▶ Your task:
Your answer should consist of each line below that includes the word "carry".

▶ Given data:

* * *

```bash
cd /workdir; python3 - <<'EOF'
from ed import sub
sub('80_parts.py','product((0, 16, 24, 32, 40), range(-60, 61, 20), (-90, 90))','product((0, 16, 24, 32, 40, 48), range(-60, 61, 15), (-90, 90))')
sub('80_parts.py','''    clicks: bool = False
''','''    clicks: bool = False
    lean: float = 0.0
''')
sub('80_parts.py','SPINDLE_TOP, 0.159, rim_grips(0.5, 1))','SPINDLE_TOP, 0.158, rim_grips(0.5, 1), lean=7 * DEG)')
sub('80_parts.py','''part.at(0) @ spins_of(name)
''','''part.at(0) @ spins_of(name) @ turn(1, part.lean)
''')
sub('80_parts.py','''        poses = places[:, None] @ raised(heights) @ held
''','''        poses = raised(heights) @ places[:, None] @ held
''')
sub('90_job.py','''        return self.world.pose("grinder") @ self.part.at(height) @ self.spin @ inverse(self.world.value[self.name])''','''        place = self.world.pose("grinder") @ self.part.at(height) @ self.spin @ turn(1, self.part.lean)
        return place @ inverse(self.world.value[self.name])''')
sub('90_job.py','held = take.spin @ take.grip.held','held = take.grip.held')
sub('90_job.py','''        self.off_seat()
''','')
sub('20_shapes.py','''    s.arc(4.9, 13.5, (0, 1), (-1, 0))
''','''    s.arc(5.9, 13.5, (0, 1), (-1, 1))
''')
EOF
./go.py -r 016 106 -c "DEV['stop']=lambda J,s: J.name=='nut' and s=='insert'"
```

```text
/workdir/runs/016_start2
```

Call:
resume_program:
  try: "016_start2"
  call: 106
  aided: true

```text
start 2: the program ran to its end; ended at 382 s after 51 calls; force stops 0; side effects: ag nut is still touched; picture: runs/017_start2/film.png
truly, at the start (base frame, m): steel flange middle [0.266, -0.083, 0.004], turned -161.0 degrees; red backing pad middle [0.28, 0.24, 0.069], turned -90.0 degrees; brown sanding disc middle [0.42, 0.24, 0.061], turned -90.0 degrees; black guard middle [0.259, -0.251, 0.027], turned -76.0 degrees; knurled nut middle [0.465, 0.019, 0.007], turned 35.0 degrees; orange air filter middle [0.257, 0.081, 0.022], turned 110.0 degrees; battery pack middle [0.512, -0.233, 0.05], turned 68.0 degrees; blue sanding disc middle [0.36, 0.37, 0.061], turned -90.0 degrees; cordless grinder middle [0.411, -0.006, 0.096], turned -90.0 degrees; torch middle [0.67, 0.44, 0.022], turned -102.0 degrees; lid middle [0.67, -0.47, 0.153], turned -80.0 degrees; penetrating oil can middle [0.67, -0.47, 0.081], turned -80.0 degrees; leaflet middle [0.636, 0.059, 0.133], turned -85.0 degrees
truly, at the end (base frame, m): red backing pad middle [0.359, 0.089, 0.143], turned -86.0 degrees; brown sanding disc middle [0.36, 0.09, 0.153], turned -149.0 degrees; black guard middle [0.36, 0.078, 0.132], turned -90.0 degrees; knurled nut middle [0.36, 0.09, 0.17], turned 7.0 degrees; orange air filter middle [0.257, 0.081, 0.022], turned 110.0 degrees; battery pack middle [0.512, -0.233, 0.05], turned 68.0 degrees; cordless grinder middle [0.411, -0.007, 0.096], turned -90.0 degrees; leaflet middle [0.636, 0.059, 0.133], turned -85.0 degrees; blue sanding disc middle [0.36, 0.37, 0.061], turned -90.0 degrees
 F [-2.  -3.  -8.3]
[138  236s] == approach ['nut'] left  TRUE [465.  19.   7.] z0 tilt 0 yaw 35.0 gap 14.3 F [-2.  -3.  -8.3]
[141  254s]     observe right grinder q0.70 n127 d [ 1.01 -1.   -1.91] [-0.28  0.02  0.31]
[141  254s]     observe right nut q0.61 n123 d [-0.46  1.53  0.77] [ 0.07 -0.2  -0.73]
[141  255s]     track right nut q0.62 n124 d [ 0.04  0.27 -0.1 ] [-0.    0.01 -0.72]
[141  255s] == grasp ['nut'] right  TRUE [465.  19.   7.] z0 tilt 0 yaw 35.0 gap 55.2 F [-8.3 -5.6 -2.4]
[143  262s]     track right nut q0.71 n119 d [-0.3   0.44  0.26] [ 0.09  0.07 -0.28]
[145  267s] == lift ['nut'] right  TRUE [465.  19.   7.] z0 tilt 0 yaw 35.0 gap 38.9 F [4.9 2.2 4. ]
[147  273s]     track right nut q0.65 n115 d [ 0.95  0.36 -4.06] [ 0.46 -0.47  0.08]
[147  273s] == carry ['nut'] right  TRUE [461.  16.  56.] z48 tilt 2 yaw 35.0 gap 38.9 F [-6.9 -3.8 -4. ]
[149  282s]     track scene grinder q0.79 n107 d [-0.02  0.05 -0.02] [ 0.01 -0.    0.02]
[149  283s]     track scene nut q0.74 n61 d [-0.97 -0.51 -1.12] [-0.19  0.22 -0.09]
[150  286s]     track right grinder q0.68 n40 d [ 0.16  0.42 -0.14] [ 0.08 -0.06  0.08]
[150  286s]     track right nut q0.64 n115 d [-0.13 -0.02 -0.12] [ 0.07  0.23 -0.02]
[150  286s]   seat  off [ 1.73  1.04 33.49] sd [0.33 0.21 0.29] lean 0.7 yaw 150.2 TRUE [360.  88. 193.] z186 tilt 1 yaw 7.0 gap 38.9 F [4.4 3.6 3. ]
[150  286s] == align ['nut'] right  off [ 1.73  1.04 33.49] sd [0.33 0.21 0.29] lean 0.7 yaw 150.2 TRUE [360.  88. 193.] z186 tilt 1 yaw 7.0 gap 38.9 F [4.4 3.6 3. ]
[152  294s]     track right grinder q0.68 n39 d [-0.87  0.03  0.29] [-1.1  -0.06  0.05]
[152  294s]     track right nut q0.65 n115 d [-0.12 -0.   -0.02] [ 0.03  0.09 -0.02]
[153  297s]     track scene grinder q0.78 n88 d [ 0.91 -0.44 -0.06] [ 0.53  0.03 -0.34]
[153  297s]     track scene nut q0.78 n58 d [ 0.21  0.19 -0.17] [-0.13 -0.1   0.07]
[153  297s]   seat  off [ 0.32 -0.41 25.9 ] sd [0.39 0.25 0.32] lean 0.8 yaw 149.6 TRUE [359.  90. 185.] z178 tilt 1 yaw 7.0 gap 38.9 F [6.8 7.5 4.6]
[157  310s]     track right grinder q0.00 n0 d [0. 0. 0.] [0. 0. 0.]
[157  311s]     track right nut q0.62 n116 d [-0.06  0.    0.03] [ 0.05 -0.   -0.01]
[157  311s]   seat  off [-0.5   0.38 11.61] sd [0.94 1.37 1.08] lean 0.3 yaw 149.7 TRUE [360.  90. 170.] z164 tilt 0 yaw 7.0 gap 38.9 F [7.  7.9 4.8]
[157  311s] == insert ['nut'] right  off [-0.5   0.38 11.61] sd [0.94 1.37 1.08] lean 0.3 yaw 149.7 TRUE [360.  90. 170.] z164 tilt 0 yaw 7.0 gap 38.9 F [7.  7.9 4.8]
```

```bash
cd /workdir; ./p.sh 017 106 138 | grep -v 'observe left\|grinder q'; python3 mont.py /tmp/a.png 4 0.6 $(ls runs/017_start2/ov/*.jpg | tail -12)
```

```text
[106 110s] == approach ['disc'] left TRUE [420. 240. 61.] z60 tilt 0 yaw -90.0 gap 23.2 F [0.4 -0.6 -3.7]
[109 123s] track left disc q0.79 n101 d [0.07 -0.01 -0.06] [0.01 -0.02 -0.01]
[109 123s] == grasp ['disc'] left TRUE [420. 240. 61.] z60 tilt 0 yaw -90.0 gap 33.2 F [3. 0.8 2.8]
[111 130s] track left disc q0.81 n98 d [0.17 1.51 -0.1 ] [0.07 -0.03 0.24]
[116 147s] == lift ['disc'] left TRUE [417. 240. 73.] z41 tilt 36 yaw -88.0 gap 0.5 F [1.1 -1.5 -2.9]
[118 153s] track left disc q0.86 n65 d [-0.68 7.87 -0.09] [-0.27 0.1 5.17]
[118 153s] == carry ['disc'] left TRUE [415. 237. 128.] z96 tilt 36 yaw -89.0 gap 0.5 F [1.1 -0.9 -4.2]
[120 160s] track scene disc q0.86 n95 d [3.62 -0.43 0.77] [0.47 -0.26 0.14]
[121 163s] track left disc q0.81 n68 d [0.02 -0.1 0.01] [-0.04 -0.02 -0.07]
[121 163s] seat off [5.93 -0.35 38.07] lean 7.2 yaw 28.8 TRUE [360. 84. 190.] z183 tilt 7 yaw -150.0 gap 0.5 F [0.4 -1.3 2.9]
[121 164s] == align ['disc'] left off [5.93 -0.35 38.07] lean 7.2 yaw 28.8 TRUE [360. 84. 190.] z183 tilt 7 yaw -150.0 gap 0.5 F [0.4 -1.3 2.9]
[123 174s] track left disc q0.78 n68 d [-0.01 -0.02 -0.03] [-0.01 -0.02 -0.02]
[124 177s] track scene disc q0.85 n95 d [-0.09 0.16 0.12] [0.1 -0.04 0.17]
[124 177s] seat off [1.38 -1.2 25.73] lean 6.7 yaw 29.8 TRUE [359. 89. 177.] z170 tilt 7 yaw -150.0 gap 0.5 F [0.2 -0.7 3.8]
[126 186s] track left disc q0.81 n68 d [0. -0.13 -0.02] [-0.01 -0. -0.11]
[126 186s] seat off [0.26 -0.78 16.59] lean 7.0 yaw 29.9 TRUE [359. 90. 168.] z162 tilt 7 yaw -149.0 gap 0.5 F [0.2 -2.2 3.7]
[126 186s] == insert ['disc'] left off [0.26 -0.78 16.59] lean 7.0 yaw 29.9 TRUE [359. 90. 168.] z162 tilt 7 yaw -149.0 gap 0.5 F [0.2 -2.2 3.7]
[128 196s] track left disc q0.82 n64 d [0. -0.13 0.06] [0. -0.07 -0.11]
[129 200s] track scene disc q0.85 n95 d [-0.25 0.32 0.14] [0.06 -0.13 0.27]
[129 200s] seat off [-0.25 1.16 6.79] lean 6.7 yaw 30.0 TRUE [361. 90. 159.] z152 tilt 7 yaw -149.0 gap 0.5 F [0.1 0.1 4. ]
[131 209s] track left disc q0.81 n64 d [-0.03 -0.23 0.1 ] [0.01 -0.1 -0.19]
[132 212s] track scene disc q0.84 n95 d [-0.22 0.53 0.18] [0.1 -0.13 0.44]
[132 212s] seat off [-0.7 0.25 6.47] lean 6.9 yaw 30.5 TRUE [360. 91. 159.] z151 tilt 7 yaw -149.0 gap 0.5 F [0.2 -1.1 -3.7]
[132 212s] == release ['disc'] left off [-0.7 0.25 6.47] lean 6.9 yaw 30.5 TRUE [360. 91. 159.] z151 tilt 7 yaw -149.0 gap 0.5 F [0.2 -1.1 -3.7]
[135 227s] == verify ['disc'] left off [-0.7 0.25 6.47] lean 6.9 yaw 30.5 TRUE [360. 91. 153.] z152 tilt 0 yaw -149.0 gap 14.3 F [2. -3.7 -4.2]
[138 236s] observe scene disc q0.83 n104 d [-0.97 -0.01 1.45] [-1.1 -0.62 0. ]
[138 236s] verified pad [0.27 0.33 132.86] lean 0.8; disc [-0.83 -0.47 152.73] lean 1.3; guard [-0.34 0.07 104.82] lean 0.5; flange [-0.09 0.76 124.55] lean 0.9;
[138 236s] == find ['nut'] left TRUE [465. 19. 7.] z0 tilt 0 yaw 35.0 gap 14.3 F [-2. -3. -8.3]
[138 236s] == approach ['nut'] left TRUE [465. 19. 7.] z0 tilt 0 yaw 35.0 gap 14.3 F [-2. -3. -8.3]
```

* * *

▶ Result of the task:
[147  273s] == carry ['nut'] right  TRUE [461.  16.  56.] z48 tilt 2 yaw 35.0 gap 38.9 F [-6.9 -3.8 -4. ]
[118 153s] == carry ['disc'] left TRUE [415. 237. 128.] z96 tilt 36 yaw -89.0 gap 0.5 F [1.1 -0.9 -4.2]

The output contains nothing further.